Making a disaster film on a tiny budget also meant being strategic with visual effects. Rather than creating a single spectacular sequence, Gorak chose to pepper the film with brief glimpses of the city skyline under a growing cloud of black smoke. To create these, visual-effects supervisor Joe Bauer layered footage of smoke generated by oil fires in Kuwait onto Richmond’s skyline shots. “We were pretty addicted to the idea of a handheld movie, and it blew me away that Joe didn’t have a problem doing a matte into a handheld shot,” says Richmond. “That’s something you couldn’t do a few years ago.” The falling ash was biodegradable paper blown into the foreground and supplemented by matte extensions. To achieve eerily beautiful shots of ash blowing in the wind, Richmond rolled while the special-effects unit was laying down the ash. (In the same vein of efficiency, Gorak avoided hiring a helicopter by stealing all those shots — he asked the camera operators to shoot the sky whenever a helicopter happened by.)
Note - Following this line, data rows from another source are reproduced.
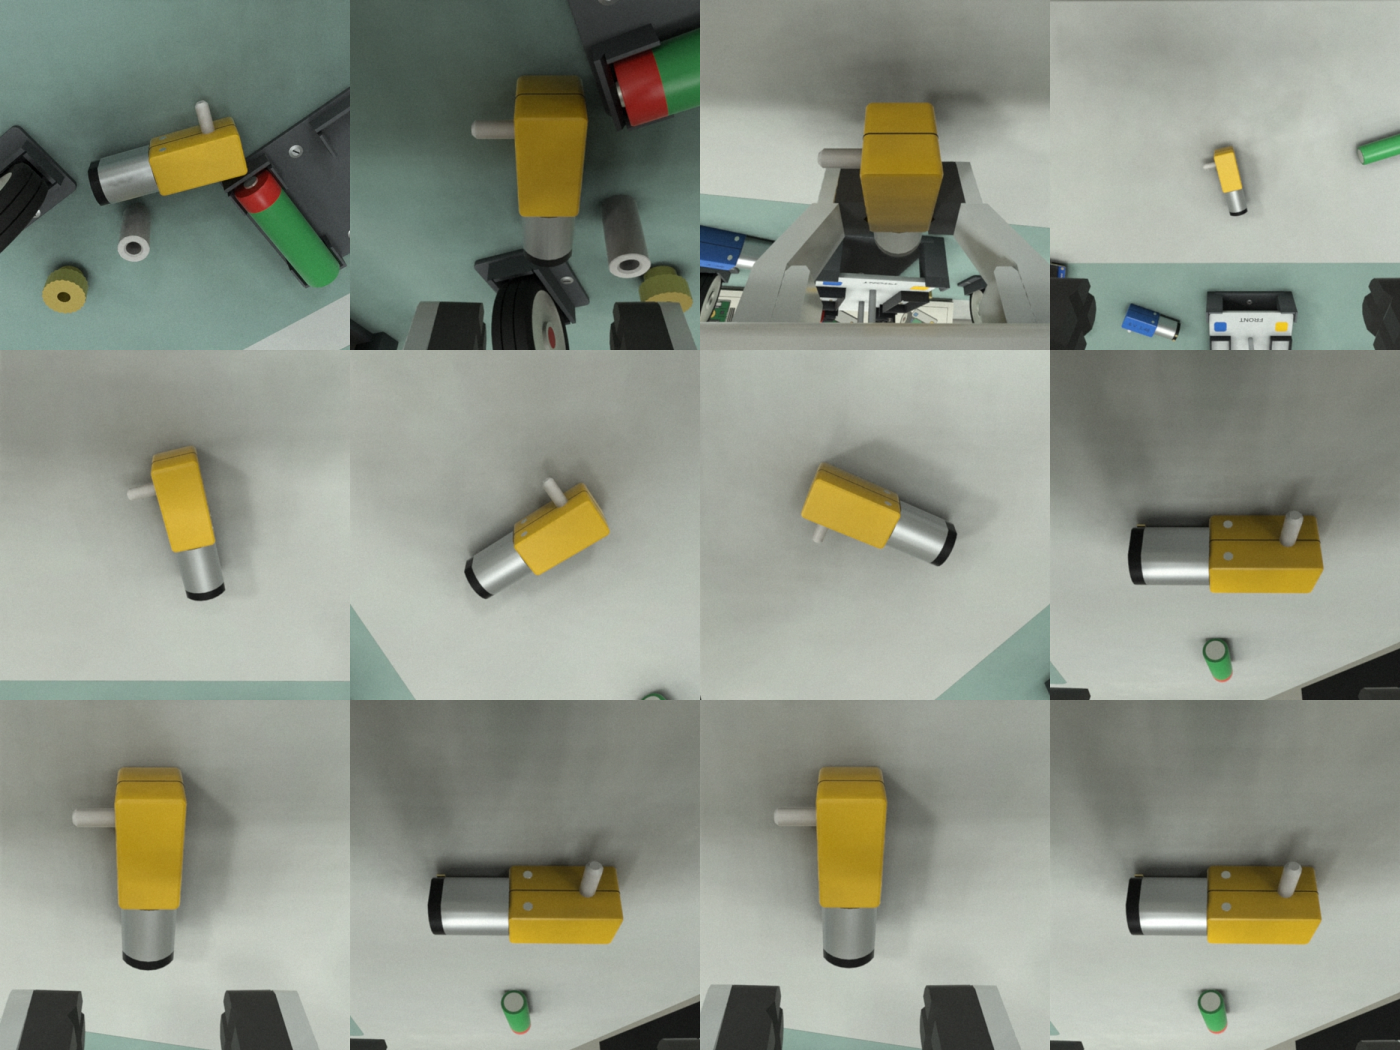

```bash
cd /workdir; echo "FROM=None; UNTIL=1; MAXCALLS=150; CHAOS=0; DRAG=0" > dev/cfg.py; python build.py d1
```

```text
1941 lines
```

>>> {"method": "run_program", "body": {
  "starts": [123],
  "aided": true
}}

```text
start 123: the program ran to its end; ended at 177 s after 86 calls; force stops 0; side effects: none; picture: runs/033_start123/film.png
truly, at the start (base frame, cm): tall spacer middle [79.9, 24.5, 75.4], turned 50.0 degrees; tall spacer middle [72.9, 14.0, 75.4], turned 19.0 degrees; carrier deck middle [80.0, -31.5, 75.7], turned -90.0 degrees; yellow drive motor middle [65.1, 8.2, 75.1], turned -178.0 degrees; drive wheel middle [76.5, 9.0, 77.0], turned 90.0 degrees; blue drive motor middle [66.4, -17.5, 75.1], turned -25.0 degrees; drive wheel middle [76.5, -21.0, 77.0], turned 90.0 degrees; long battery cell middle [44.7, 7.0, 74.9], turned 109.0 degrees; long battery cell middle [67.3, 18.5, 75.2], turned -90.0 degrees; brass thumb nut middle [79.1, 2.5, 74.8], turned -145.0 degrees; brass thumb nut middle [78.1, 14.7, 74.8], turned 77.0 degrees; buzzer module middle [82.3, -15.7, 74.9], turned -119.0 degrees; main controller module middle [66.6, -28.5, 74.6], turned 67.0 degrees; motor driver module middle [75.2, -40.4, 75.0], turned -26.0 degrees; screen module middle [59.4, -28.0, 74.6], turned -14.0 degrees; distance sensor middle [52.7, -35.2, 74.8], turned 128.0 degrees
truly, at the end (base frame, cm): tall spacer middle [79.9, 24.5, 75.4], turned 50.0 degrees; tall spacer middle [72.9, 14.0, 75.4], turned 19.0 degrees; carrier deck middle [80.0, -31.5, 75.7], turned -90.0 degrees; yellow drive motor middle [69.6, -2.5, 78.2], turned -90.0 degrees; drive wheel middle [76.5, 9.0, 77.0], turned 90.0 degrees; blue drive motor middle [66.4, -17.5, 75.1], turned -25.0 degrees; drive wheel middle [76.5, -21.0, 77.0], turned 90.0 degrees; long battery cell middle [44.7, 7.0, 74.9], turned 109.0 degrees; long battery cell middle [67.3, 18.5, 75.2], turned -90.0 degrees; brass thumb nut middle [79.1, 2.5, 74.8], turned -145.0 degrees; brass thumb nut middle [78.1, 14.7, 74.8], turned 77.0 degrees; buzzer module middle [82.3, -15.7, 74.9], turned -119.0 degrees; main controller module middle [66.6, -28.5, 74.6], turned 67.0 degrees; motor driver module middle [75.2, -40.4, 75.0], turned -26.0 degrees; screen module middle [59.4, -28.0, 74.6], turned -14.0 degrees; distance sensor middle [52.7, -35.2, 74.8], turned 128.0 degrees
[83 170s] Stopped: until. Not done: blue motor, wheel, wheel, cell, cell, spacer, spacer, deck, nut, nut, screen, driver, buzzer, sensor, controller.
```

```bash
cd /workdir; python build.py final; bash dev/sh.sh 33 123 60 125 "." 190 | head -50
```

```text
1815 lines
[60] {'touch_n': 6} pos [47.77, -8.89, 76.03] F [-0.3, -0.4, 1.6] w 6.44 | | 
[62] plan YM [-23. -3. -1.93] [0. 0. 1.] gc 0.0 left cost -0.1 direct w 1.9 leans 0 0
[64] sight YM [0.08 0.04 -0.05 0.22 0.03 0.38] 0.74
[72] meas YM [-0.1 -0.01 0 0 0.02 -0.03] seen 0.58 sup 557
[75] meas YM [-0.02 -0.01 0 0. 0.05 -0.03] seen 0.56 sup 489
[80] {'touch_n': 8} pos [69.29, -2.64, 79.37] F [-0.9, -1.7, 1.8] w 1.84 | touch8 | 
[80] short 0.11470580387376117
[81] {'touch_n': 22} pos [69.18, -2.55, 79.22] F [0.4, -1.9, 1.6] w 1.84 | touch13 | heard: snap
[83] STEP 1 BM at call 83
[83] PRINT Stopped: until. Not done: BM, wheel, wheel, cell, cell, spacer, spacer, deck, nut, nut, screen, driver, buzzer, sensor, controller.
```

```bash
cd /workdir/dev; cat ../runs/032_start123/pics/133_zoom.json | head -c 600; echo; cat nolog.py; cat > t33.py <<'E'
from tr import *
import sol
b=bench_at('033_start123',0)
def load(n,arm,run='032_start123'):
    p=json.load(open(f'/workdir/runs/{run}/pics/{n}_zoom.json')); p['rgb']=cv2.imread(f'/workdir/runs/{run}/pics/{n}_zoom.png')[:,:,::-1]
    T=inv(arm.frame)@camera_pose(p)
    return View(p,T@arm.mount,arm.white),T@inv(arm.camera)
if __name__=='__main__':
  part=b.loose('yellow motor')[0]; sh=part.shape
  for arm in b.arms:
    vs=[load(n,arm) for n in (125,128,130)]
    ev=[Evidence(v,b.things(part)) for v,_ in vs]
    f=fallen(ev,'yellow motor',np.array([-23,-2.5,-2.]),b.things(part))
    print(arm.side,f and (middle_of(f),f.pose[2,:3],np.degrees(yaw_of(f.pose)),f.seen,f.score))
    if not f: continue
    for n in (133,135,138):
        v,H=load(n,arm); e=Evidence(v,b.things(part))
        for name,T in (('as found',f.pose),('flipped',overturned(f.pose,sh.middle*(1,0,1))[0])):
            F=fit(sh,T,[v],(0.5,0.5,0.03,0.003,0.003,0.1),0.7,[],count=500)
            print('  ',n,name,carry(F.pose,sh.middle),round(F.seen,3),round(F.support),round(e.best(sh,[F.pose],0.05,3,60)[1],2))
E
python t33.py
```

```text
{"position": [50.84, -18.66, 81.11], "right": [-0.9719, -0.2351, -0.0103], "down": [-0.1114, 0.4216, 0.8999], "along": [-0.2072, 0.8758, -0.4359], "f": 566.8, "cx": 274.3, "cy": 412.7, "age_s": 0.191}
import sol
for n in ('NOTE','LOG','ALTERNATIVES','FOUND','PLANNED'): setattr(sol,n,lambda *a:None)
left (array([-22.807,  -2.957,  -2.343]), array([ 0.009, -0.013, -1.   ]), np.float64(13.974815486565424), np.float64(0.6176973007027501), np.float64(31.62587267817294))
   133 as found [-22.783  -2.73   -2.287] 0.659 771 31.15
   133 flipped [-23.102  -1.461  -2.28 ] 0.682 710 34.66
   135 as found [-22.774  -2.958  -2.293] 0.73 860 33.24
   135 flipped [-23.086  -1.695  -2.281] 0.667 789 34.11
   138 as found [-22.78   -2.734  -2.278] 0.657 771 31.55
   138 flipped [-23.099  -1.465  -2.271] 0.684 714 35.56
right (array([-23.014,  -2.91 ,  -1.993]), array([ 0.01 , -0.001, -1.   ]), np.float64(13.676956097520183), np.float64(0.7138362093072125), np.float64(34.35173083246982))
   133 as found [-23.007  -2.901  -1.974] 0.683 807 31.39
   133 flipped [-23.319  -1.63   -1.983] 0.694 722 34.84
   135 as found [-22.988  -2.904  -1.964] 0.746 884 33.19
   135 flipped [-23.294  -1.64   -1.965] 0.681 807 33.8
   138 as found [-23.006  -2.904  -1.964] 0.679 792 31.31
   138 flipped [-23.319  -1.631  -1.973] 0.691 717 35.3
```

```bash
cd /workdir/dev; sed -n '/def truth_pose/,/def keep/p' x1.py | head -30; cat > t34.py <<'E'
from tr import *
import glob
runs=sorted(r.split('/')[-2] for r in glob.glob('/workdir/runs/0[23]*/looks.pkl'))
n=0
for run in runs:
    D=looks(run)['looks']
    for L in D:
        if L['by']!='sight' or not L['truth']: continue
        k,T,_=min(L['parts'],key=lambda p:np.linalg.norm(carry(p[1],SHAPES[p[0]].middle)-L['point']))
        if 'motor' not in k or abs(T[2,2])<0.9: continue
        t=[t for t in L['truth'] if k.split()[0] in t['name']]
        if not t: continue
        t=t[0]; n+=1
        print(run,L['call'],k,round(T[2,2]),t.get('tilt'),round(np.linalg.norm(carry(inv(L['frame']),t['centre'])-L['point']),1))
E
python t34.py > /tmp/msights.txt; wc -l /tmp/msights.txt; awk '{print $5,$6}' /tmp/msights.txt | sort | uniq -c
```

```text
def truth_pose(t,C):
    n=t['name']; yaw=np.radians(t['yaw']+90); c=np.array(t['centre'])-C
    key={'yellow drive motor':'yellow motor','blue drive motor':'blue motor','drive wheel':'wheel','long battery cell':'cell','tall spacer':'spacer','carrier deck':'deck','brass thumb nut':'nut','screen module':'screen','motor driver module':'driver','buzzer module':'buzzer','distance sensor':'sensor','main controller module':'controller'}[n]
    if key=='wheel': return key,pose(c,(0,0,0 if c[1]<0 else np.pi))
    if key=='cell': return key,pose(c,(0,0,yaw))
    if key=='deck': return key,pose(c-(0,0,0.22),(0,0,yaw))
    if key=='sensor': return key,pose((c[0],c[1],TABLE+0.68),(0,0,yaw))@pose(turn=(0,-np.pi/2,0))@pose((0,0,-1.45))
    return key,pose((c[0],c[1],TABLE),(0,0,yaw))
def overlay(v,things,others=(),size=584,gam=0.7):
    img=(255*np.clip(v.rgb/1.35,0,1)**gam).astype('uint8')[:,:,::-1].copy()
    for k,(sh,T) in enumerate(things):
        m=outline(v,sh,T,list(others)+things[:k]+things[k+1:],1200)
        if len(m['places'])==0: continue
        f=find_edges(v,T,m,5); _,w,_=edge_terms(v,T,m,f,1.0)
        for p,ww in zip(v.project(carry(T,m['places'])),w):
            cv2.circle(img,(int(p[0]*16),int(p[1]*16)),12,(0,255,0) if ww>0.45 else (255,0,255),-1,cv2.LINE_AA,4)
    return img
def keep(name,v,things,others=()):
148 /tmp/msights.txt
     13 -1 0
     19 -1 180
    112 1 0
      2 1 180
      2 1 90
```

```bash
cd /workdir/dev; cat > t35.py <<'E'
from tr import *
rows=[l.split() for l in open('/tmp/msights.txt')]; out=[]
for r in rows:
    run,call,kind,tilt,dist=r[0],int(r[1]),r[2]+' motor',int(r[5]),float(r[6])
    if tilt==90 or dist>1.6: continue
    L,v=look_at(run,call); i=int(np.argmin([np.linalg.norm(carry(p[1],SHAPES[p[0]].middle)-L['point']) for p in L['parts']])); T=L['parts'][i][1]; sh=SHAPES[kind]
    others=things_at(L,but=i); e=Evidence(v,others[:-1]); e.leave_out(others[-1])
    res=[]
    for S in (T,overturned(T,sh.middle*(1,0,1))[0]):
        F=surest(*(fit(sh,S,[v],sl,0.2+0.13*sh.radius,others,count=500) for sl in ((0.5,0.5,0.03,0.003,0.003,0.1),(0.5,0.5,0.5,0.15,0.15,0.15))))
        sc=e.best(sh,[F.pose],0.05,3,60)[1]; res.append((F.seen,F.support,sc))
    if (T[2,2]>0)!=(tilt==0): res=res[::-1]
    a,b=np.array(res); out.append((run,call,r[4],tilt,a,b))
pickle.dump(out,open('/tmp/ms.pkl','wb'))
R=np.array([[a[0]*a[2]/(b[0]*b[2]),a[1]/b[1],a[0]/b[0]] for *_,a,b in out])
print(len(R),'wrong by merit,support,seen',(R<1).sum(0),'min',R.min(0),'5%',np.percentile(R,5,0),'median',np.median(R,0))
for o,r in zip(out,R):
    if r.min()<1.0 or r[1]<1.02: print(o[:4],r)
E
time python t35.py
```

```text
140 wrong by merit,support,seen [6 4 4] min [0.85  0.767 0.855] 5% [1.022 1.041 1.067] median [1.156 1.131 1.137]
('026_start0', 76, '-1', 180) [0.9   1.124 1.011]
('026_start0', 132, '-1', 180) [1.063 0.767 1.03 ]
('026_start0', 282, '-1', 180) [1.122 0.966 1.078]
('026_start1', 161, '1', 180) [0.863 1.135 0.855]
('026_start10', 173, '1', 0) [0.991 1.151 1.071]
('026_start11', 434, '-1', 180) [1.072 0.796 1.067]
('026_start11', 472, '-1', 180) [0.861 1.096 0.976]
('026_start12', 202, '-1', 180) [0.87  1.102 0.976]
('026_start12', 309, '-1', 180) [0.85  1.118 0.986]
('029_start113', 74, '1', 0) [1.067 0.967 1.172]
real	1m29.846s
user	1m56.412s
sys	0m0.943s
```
The plume of ash eventually blocks the sunlight from Brad and Lexi’s house. To lower the contrast and achieve continuity on these sequences, Richmond relied heavily on the DI. His five days with FotoKem colorist Tom Sartori largely involved fine-tuning contrast and desaturating the image. Even before the bombs hit, “we wanted a warm look, but not full color,” says the cinematographer. “Next we started draining out the warmth, and then after the ash hit, we lost the green, toning down the deep-background foliage. Eventually, the picture is almost black and white. It would have been virtually impossible to color-time this film photochemically — it had more shots per reel than any movie I’d ever worked on. The DI allowed us to frame-store, and we could look at 80 pictures at once. It was a kind of grid to grade by.”
In awarding Richmond the cinematography prize, the Sundance jury noted that he had worked wonders inside the house. “Sometimes we cinematographers are given a great gift: shooting in Tuscany in 17th-century palaces, shooting the neon of Vegas, or shooting the gritty streets of Newark,” said juror Nancy Schreiber, ASC. “And sometimes the script dictates shooting a 90-minute film almost all in one suburban house. Sometimes we have to light fear, frame panic and compose betrayal. Tom was incredibly inventive in making this house work in an emotionally diverse way. He did it with precision, skill, and beauty — and on such a low budget. It was masterful.”